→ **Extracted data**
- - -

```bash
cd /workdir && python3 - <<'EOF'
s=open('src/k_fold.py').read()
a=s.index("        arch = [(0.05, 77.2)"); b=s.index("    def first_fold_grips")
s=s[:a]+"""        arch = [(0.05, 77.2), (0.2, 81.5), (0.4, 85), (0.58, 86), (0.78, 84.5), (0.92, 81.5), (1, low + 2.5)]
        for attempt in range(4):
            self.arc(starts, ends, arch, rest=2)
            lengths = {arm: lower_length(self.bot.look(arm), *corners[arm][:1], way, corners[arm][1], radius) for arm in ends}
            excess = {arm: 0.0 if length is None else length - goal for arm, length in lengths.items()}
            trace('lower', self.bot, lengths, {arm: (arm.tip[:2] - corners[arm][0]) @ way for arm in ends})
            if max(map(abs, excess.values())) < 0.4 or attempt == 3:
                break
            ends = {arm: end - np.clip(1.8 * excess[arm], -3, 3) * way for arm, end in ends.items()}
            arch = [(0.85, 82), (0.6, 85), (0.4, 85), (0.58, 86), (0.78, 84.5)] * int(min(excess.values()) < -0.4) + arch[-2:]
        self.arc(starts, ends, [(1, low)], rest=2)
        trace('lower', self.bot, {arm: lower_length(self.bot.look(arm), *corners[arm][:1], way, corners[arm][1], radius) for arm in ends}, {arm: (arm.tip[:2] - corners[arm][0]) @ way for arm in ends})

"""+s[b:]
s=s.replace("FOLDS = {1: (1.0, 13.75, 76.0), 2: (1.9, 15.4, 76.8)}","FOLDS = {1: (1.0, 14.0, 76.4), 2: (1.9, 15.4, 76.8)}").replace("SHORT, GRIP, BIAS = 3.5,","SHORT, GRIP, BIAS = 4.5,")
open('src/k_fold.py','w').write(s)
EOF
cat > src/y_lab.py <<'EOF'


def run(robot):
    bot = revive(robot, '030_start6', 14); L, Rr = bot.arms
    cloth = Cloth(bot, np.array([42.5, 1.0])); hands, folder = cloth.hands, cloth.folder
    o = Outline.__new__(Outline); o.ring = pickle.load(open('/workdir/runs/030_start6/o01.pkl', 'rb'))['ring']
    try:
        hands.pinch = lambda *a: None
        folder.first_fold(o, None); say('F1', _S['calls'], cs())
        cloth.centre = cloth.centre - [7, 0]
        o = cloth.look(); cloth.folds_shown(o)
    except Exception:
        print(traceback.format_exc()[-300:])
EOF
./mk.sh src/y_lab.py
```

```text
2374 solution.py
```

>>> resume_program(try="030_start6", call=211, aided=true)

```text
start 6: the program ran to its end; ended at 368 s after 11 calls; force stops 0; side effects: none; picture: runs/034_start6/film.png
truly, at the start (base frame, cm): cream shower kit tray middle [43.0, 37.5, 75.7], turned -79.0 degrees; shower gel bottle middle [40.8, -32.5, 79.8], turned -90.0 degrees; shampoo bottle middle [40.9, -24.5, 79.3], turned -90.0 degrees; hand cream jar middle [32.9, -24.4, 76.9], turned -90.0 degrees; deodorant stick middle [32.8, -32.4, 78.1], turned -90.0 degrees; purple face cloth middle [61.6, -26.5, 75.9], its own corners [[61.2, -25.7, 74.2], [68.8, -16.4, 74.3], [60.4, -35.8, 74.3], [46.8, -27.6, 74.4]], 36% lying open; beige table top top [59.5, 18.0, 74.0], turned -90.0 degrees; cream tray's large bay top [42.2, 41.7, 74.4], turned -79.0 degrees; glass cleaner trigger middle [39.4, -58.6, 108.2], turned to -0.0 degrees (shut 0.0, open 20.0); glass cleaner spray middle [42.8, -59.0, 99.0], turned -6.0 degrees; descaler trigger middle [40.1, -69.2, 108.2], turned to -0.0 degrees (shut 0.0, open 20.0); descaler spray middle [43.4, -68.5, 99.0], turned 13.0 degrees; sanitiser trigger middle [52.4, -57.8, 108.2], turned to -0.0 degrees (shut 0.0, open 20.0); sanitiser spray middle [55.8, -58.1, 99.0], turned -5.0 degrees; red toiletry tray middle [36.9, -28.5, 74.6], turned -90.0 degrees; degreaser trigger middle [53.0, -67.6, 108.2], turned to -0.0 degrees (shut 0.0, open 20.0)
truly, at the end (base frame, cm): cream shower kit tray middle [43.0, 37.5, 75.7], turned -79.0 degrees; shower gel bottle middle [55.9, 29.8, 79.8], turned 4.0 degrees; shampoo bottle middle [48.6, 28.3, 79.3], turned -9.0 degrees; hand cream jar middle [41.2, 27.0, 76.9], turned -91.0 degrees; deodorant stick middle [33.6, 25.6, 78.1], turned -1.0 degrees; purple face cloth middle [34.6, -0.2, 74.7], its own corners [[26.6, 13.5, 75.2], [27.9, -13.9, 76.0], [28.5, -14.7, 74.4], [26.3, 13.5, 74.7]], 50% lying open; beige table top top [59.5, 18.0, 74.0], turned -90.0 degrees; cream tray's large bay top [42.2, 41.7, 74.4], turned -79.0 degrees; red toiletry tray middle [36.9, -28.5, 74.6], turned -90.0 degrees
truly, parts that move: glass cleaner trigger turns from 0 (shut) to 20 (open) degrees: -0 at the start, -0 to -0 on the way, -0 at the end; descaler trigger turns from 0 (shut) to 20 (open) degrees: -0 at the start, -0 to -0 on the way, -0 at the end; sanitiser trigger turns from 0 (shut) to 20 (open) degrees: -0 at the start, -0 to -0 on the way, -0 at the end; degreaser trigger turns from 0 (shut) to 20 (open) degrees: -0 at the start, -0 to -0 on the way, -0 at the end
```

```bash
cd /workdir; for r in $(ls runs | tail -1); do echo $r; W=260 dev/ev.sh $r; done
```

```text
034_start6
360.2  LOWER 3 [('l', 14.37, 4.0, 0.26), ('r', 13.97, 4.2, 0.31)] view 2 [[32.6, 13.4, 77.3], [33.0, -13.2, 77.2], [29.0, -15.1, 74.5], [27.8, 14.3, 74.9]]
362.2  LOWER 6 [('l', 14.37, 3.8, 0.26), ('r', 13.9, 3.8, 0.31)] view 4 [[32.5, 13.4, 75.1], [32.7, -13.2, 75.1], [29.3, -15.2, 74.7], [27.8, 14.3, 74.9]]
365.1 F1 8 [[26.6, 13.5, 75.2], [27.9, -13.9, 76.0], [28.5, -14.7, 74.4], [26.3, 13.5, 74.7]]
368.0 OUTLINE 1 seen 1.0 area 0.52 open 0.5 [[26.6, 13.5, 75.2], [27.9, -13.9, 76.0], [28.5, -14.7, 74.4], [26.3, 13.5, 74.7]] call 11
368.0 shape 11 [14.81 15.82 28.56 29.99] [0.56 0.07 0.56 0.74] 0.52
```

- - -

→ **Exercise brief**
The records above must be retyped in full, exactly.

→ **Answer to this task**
```bash
cd /workdir && python3 - <<'EOF'
s=open('src/k_fold.py').read()
a=s.index("        arch = [(0.05, 77.2)"); b=s.index("    def first_fold_grips")
s=s[:a]+"""        arch = [(0.05, 77.2), (0.2, 81.5), (0.4, 85), (0.58, 86), (0.78, 84.5), (0.92, 81.5), (1, low + 2.5)]
        for attempt in range(4):
            self.arc(starts, ends, arch, rest=2)
            lengths = {arm: lower_length(self.bot.look(arm), *corners[arm][:1], way, corners[arm][1], radius) for arm in ends}
            excess = {arm: 0.0 if length is None else length - goal for arm, length in lengths.items()}
            trace('lower', self.bot, lengths, {arm: (arm.tip[:2] - corners[arm][0]) @ way for arm in ends})
            if max(map(abs, excess.values())) < 0.4 or attempt == 3:
                break
            ends = {arm: end - np.clip(1.8 * excess[arm], -3, 3) * way for arm, end in ends.items()}
            arch = [(0.85, 82), (0.6, 85), (0.4, 85), (0.58, 86), (0.78, 84.5)] * int(min(excess.values()) < -0.4) + arch[-2:]
        self.arc(starts, ends, [(1, low)], rest=2)
        trace('lower', self.bot, {arm: lower_length(self.bot.look(arm), *corners[arm][:1], way, corners[arm][1], radius) for arm in ends}, {arm: (arm.tip[:2] - corners[arm][0]) @ way for arm in ends})

"""+s[b:]
s=s.replace("FOLDS = {1: (1.0, 13.75, 76.0), 2: (1.9, 15.4, 76.8)}","FOLDS = {1: (1.0, 14.0, 76.4), 2: (1.9, 15.4, 76.8)}").replace("SHORT, GRIP, BIAS = 3.5,","SHORT, GRIP, BIAS = 4.5,")
open('src/k_fold.py','w').write(s)
EOF
cat > src/y_lab.py <<'EOF'


def run(robot):
    bot = revive(robot, '030_start6', 14); L, Rr = bot.arms
    cloth = Cloth(bot, np.array([42.5, 1.0])); hands, folder = cloth.hands, cloth.folder
    o = Outline.__new__(Outline); o.ring = pickle.load(open('/workdir/runs/030_start6/o01.pkl', 'rb'))['ring']
    try:
        hands.pinch = lambda *a: None
        folder.first_fold(o, None); say('F1', _S['calls'], cs())
        cloth.centre = cloth.centre - [7, 0]
        o = cloth.look(); cloth.folds_shown(o)
    except Exception:
        print(traceback.format_exc()[-300:])
EOF
./mk.sh src/y_lab.py
```

```text
2374 solution.py
```

>>> resume_program(try="030_start6", call=211, aided=true)

```text
start 6: the program ran to its end; ended at 368 s after 11 calls; force stops 0; side effects: none; picture: runs/034_start6/film.png
truly, at the start (base frame, cm): cream shower kit tray middle [43.0, 37.5, 75.7], turned -79.0 degrees; shower gel bottle middle [40.8, -32.5, 79.8], turned -90.0 degrees; shampoo bottle middle [40.9, -24.5, 79.3], turned -90.0 degrees; hand cream jar middle [32.9, -24.4, 76.9], turned -90.0 degrees; deodorant stick middle [32.8, -32.4, 78.1], turned -90.0 degrees; purple face cloth middle [61.6, -26.5, 75.9], its own corners [[61.2, -25.7, 74.2], [68.8, -16.4, 74.3], [60.4, -35.8, 74.3], [46.8, -27.6, 74.4]], 36% lying open; beige table top top [59.5, 18.0, 74.0], turned -90.0 degrees; cream tray's large bay top [42.2, 41.7, 74.4], turned -79.0 degrees; glass cleaner trigger middle [39.4, -58.6, 108.2], turned to -0.0 degrees (shut 0.0, open 20.0); glass cleaner spray middle [42.8, -59.0, 99.0], turned -6.0 degrees; descaler trigger middle [40.1, -69.2, 108.2], turned to -0.0 degrees (shut 0.0, open 20.0); descaler spray middle [43.4, -68.5, 99.0], turned 13.0 degrees; sanitiser trigger middle [52.4, -57.8, 108.2], turned to -0.0 degrees (shut 0.0, open 20.0); sanitiser spray middle [55.8, -58.1, 99.0], turned -5.0 degrees; red toiletry tray middle [36.9, -28.5, 74.6], turned -90.0 degrees; degreaser trigger middle [53.0, -67.6, 108.2], turned to -0.0 degrees (shut 0.0, open 20.0)
truly, at the end (base frame, cm): cream shower kit tray middle [43.0, 37.5, 75.7], turned -79.0 degrees; shower gel bottle middle [55.9, 29.8, 79.8], turned 4.0 degrees; shampoo bottle middle [48.6, 28.3, 79.3], turned -9.0 degrees; hand cream jar middle [41.2, 27.0, 76.9], turned -91.0 degrees; deodorant stick middle [33.6, 25.6, 78.1], turned -1.0 degrees; purple face cloth middle [34.6, -0.2, 74.7], its own corners [[26.6, 13.5, 75.2], [27.9, -13.9, 76.0], [28.5, -14.7, 74.4], [26.3, 13.5, 74.7]], 50% lying open; beige table top top [59.5, 18.0, 74.0], turned -90.0 degrees; cream tray's large bay top [42.2, 41.7, 74.4], turned -79.0 degrees; red toiletry tray middle [36.9, -28.5, 74.6], turned -90.0 degrees
truly, parts that move: glass cleaner trigger turns from 0 (shut) to 20 (open) degrees: -0 at the start, -0 to -0 on the way, -0 at the end; descaler trigger turns from 0 (shut) to 20 (open) degrees: -0 at the start, -0 to -0 on the way, -0 at the end; sanitiser trigger turns from 0 (shut) to 20 (open) degrees: -0 at the start, -0 to -0 on the way, -0 at the end; degreaser trigger turns from 0 (shut) to 20 (open) degrees: -0 at the start, -0 to -0 on the way, -0 at the end
```

```bash
cd /workdir; for r in $(ls runs | tail -1); do echo $r; W=260 dev/ev.sh $r; done
```

```text
034_start6
360.2  LOWER 3 [('l', 14.37, 4.0, 0.26), ('r', 13.97, 4.2, 0.31)] view 2 [[32.6, 13.4, 77.3], [33.0, -13.2, 77.2], [29.0, -15.1, 74.5], [27.8, 14.3, 74.9]]
362.2  LOWER 6 [('l', 14.37, 3.8, 0.26), ('r', 13.9, 3.8, 0.31)] view 4 [[32.5, 13.4, 75.1], [32.7, -13.2, 75.1], [29.3, -15.2, 74.7], [27.8, 14.3, 74.9]]
365.1 F1 8 [[26.6, 13.5, 75.2], [27.9, -13.9, 76.0], [28.5, -14.7, 74.4], [26.3, 13.5, 74.7]]
368.0 OUTLINE 1 seen 1.0 area 0.52 open 0.5 [[26.6, 13.5, 75.2], [27.9, -13.9, 76.0], [28.5, -14.7, 74.4], [26.3, 13.5, 74.7]] call 11
368.0 shape 11 [14.81 15.82 28.56 29.99] [0.56 0.07 0.56 0.74] 0.52
```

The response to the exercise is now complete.